Ольшанский поправил на груди бинокль, подошёл к Мерецкову ближе.
– Вот что, Кирилл. Оставь за себя своего заместителя, а сам поезжай в роддом. Город-то в тридцати километрах! Полчаса ходу, и будешь на месте. Или ты не уверен, что заместитель сумеет руководить войсками на учении?
– Нет, что ты, он подготовлен хорошо, - смущённо ответил Кирилл Афанасьевич.
– И всё же...
– И всё же тебе надо ехать!
– Ольшанский был в эти минуты не похож на себя, голос у него стал твёрдым и решительным. Казалось, он больше чем сам Мерецков пережимает за его жену.
Мерецков растерянный стоял на КП.
– Чего ждёшь?
– рявкнул комдив.
– Когда мне вернуться в штаб?
– спросил Кирилл Афанасьевич.
– Решай сам, исходя из обстановки, понял?..

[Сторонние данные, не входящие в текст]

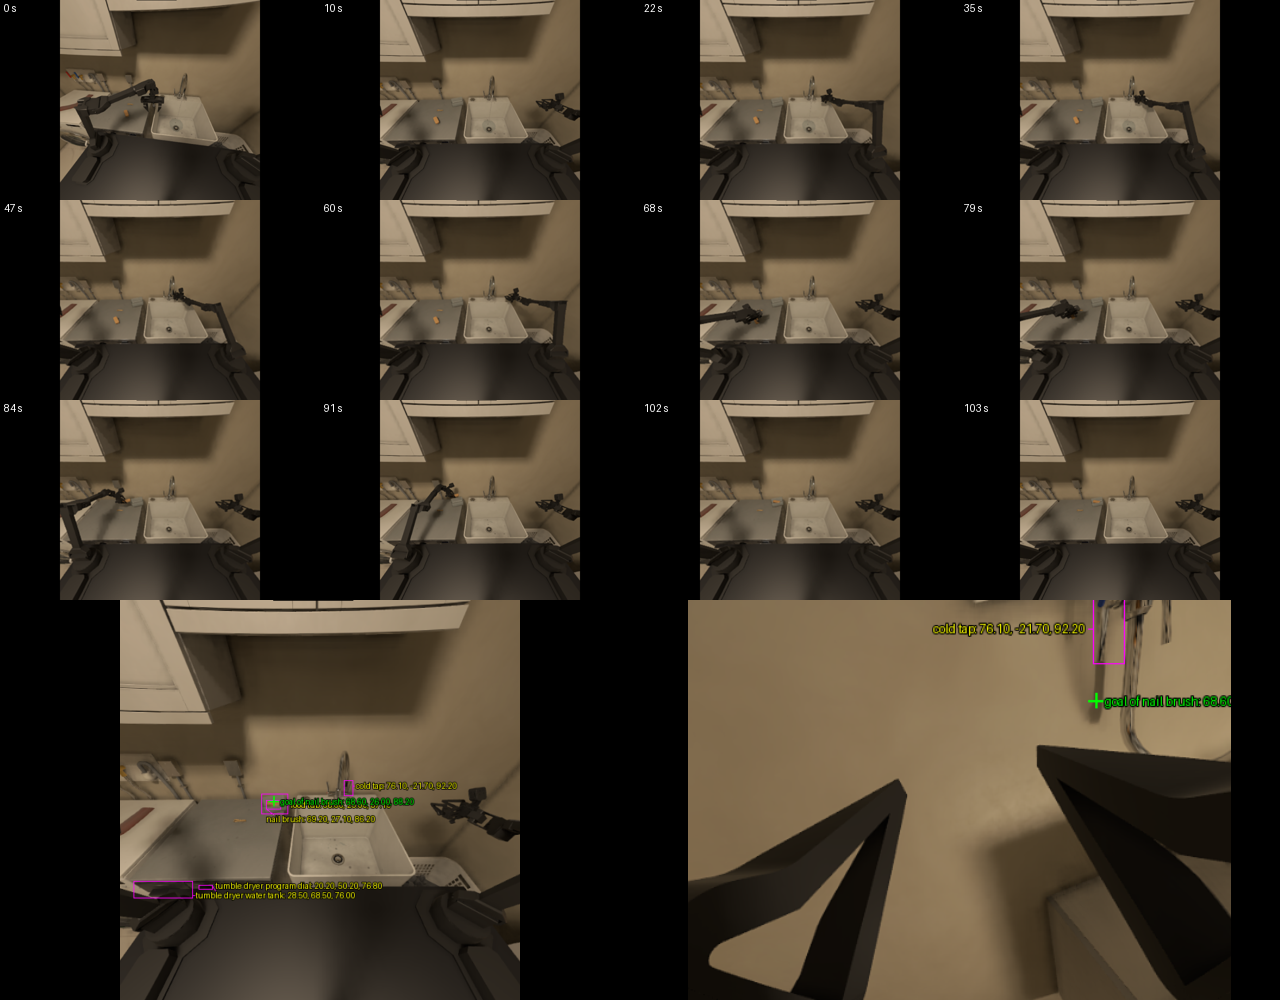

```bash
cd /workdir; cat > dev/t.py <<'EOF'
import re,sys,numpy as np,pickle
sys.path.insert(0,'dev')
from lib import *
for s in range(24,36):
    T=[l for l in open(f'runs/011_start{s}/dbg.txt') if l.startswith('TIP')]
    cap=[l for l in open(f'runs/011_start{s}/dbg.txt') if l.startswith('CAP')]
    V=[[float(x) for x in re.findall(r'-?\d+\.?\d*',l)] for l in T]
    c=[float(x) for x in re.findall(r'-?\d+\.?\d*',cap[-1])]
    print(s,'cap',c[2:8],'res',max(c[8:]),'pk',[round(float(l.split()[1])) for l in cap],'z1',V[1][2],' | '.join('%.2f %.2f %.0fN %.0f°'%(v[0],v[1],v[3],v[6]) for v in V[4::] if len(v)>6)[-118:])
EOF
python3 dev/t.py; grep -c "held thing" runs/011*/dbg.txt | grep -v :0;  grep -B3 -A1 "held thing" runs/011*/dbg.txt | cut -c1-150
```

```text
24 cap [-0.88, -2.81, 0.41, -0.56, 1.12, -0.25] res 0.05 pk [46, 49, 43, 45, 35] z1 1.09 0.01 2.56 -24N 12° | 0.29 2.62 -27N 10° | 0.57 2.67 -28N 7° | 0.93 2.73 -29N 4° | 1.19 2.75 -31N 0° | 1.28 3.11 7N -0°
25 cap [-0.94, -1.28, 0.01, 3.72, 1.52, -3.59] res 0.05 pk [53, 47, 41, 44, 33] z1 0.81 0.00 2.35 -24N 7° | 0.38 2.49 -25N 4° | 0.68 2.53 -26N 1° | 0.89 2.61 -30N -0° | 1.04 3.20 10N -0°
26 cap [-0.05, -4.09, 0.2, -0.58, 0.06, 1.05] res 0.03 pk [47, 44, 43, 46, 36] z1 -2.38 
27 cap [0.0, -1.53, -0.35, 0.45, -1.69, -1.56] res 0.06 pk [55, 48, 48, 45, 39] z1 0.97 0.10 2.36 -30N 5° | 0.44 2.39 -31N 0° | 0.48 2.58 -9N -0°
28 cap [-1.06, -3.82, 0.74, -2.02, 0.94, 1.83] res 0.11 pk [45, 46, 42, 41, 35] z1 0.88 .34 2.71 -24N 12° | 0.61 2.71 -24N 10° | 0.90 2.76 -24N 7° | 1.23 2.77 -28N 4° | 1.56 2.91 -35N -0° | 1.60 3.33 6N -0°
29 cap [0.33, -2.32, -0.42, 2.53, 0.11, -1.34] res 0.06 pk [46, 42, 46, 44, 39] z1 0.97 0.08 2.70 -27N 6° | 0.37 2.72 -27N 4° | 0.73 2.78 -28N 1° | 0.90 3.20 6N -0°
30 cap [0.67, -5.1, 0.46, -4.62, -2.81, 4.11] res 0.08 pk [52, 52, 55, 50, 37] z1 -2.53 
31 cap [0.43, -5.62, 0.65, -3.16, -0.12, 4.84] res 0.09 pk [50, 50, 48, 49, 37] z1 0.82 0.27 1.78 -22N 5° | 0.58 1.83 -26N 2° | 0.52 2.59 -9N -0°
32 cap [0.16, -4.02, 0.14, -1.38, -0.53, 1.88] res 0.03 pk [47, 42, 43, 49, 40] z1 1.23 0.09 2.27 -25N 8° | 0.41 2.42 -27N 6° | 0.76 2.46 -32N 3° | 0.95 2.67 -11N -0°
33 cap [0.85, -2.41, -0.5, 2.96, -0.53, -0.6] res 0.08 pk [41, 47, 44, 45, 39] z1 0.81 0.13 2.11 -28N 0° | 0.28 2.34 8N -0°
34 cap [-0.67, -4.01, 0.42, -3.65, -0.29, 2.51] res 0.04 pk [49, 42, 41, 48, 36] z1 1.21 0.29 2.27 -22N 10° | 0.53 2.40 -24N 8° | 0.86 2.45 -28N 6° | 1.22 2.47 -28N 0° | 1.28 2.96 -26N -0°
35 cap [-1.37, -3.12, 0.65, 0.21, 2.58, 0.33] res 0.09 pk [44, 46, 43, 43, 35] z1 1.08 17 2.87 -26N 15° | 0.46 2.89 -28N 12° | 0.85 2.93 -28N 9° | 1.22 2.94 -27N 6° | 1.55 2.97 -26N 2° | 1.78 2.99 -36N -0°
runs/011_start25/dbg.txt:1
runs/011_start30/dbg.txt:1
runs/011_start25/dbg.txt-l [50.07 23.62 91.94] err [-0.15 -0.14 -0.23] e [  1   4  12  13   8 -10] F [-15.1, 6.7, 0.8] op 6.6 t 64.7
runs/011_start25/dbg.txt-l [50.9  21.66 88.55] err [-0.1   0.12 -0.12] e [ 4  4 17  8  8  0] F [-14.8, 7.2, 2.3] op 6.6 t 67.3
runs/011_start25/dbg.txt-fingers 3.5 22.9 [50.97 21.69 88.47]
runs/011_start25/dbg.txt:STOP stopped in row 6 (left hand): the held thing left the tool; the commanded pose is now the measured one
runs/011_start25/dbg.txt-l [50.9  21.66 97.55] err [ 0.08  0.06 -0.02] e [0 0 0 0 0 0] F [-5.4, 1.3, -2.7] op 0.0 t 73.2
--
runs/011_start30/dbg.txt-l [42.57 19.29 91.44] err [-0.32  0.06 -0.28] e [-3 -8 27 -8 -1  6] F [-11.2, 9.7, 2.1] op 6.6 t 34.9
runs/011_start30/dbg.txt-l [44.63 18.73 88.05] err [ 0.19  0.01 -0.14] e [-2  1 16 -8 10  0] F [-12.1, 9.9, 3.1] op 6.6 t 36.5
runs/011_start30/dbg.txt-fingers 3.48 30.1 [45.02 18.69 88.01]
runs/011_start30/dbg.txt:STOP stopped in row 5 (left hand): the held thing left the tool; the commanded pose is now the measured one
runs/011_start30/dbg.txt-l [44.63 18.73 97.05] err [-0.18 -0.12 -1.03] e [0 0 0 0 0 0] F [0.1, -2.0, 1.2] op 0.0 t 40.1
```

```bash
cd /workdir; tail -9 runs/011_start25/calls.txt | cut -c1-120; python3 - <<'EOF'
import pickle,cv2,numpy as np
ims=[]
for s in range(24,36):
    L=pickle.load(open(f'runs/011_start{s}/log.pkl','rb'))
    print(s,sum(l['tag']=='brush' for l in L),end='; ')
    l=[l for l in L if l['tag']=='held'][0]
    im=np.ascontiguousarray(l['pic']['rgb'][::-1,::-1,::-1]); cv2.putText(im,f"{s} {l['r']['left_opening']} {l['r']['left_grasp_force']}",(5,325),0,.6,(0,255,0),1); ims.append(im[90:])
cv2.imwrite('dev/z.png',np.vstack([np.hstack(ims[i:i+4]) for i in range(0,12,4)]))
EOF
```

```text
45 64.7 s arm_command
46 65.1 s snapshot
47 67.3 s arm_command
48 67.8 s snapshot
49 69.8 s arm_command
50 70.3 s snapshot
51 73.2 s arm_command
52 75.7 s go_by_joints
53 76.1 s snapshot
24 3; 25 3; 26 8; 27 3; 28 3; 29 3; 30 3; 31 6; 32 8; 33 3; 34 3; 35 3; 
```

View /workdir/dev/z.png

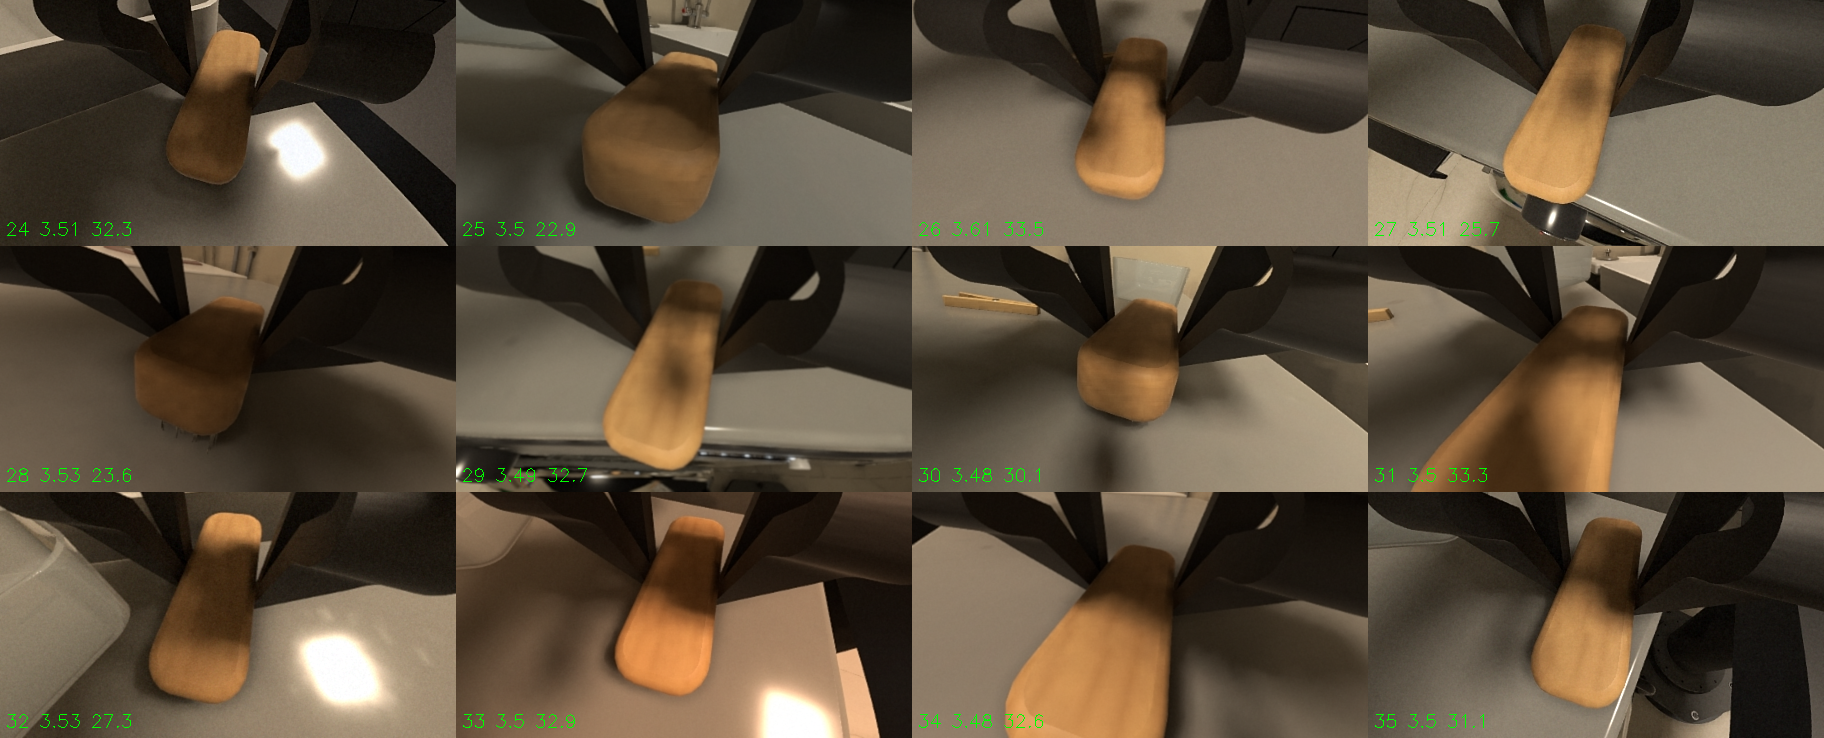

«Эмка», скрипнув тормозами, застыла у подъезда роддома. А тут, как на грех, когда проехали мост через Дон, подул ветер, нагнал чёрные тучи, грянул гром и с неба хлынули потоки дождя. Мерецков выскочил из машины, и, пока ему открывали дверь, он изрядно промок.
– Вам чего, товарищ военный?
– спросила его дежурный врач приёмного покоя, полная, сероглазая женщина в белом как снег халате. Смотрела она на Мерецкова строго, словно он в чём-то перед ней провинился.
– Моя жена здесь у вас, и я хотел бы знать, родила ли она?
– Голос его прозвучал тихо, но твёрдо.
– Прошлой ночью я доставил её сюда... Мерецкова Дуня...
– Минутку.
– Врач полистала журнал.
– Да, есть такая, она ещё не родила.
– Я могу пройти к жене?
– Вы что, шутите?
– усмехнулась врач.
– Ну, учудил командир!
– А можно передать ей записку?
– Пишите!
– Врач улыбнулась.
– Только коротко и без жалости. Женщине перед родами волноваться никак нельзя!
Мерецков смутился и не сразу сообразил, что писать жене. «Коротко и без жалости...» Ох уж эти врачи, всё у них не так, как у других людей. Он сел за столик в углу приёмного отделения и стал сочинять записку. «Дуняша, милая моя жёнушка, душа у меня по тебе болит. Как ты себя чувствуешь? Ты уж, голубушка, крепись! Чует моё сердце, что ты мне подаришь мальчика. Но если и девочку, то моя любовь к ней будет покрепче брони танка... Краше тебя, Дуняша, у меня никого нет. Целую. Твой Кирилл».